Флорвиль и Курваль, или Фатализм - страница 2
Подобные мысли, порой посещавшие меня и в пору далекой юности, тогда были еще до конца мною осознаны, а потому не уберегли меня ни от вредных советов госпожи де Веркен, ни от тяжелых последствий ее обольщений. Пестрое общество, мелькавшее перед моими взорами, шумные развлечения меня окружавшие, чужой пример, смелые речи – все манило и влекло. Меня беспрестанно уверяли, что я хороша, и я, на свою беду, отважилась в это поверить.
В то время в столице Лотарингии располагался гарнизоном нормандский полк. И дом госпожи де Веркен являлся местом встречи офицеров с местными молодыми женщинами. Здесь завязывались, рвались и возобновлялись все городские интрижки.
Скорее всего, господин де Сен-Пра не был осведомлен об образе жизни своей сестры. Иначе, будь ему известно ее поведение, разве он, проповедующий строгость нравов, отправил бы меня в ее дом? Подобные соображения удерживали меня от жалоб господину де Сен-Пра. Стоит ли докладывать ему обо всем? А впрочем, в ту пору я не очень-то к этому стремилась: нечистый воздух, который я вдыхала полной грудью, уже начинал осквернять мою душу, и, подобно Телемаку, живущему на острове у Калипсо, мне уже не хотелось внимать мнению Ментора.
Бесстыдница Веркен, безуспешно пытавшаяся совратить меня с пути истинного, как-то поинтересовалась, не объясняется ли непритупность моего сердца здесь, в Лотарингии, тоской по парижскому милому дружку.
– Как можно, сударыня! – возмутилась я в ответ на ее подозрения. – У меня и в мыслях никогда не было подобных неприличностей.
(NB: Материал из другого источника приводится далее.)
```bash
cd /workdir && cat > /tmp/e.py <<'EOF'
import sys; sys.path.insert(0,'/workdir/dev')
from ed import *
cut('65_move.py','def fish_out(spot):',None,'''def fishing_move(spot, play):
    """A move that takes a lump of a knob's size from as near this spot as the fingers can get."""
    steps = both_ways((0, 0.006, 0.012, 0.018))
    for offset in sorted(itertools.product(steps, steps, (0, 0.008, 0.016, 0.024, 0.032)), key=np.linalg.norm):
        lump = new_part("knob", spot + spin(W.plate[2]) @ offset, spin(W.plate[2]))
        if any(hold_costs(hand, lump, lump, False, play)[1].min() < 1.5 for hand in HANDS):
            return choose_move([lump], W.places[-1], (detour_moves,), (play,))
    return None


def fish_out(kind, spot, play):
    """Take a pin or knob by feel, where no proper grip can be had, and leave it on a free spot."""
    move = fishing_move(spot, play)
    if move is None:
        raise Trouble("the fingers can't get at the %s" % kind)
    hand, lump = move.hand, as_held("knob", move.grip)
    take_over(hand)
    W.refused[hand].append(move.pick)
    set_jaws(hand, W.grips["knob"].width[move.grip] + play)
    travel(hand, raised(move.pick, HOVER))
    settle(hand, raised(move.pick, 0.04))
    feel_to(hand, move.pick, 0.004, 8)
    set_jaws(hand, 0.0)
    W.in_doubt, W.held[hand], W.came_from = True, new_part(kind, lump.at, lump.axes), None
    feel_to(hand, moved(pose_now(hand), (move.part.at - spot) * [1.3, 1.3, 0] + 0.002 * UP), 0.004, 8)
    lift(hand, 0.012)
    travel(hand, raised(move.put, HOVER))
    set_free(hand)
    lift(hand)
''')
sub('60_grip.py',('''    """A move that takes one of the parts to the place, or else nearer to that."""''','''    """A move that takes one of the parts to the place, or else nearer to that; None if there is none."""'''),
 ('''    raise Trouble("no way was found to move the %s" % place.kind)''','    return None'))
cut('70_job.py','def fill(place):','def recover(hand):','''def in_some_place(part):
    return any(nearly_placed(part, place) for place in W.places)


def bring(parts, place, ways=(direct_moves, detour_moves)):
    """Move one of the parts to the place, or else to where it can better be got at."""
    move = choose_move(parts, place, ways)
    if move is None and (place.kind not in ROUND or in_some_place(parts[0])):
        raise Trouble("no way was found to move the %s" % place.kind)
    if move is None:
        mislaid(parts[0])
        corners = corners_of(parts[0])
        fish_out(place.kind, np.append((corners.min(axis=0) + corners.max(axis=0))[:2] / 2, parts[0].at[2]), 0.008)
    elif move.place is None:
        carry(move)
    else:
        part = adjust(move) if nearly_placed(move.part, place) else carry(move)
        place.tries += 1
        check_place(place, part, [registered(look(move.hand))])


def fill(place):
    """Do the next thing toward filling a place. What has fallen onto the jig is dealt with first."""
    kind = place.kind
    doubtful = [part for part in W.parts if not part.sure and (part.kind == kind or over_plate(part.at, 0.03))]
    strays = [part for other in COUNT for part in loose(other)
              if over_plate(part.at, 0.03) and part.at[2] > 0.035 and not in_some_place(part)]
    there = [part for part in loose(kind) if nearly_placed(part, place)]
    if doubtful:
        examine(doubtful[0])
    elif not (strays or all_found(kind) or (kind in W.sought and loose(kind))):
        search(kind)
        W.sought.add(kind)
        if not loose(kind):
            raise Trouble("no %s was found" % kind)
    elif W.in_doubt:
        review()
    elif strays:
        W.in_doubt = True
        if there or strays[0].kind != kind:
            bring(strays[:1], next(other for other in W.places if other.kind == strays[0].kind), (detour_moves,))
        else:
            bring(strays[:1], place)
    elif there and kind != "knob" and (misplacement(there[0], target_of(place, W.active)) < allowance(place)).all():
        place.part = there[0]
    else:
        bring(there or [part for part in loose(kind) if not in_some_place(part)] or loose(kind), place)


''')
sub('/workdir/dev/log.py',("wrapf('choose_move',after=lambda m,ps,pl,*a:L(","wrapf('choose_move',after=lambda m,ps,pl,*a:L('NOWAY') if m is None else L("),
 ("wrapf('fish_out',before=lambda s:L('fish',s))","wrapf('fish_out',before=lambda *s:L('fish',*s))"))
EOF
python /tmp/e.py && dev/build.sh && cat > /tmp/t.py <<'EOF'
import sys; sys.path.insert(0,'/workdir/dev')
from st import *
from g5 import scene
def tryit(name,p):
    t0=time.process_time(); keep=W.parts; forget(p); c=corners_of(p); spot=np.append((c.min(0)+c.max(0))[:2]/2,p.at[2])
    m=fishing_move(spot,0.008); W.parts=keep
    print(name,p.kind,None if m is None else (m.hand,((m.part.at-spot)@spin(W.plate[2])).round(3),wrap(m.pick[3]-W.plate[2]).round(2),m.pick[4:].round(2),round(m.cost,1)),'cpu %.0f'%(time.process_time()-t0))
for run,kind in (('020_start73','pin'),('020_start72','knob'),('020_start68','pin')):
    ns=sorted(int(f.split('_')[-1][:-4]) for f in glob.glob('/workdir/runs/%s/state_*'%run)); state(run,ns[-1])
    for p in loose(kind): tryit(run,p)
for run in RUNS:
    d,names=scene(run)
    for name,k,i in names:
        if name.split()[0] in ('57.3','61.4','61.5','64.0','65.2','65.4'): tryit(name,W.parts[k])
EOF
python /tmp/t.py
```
Спросите вашего брата, – он подтвердит, насколько безупречным было мое поведение в Париже.
– Неприличности! – перебила меня госпожа де Веркен. – Да если на вашем счету и имеется одна из них – все равно вы еще недостаточно опытны для своего возраста. Но ничего, надеюсь, в скором времени вы исправитесь.
– О, сударыня! Не ожидала услышать подобные речи от столь почтенной дамы.
– Почтенной?.. Ах, полноте, дорогая моя, прошу вас! Меньше всего на свете забочусь о том, чтобы пробуждать в других почтение: я желаю внушать лишь любовь… Что же до почтения – в моем возрасте оно мне не к лицу! Следуй моему примеру, милочка, и будешь счастливой… Кстати, обратила ты внимание на юного Сенневаля? – продолжала эта сирена, имея в виду семнадцатилетнего офицера, часто посещавшего ее дом.
– Не более, чем на всех остальных, – отвечала я. – Уверяю вас, сударыня, все, кто здесь бывает, одинаково мне безразличны!
– А вот это совершенно напрасно, малышка. Мне хотелось, чтобы отныне мы с тобой делились своими победами… Тебе следует заняться Сенневалем. Он – мое произведение. Я потрудилась над его воспитанием. Он влюблен в тебя. Ты должна взять его…
– О, сударыня! Пожалуйста, увольте меня от этого! Я на самом деле не испытываю интереса ни к кому.
– Так нужно. Все будет устроено с помощью его полковника, – ты же знаешь, он – мой дневной любовник.
– Умоляю вас оставить меня в покое. У меня нет ни малейшей склонности к столь восхваляемым вами удовольствиям.
– О! Скоро все переменится, когда-нибудь и ты полюбишь удовольствия не меньше моего. Не придавать значения тому, чего еще не знаешь – вполне естественно. Недопустимо лишь нежелание познавать то, что создано для нашей радости. Словом, это уже вопрос решенный: итак, мадемуазель, сегодня вечером Сенневаль признается вам в своей страсти, а вы уж постарайтесь не заставлять его долго томиться, иначе я рассержусь на вас… и на этот раз не на шутку.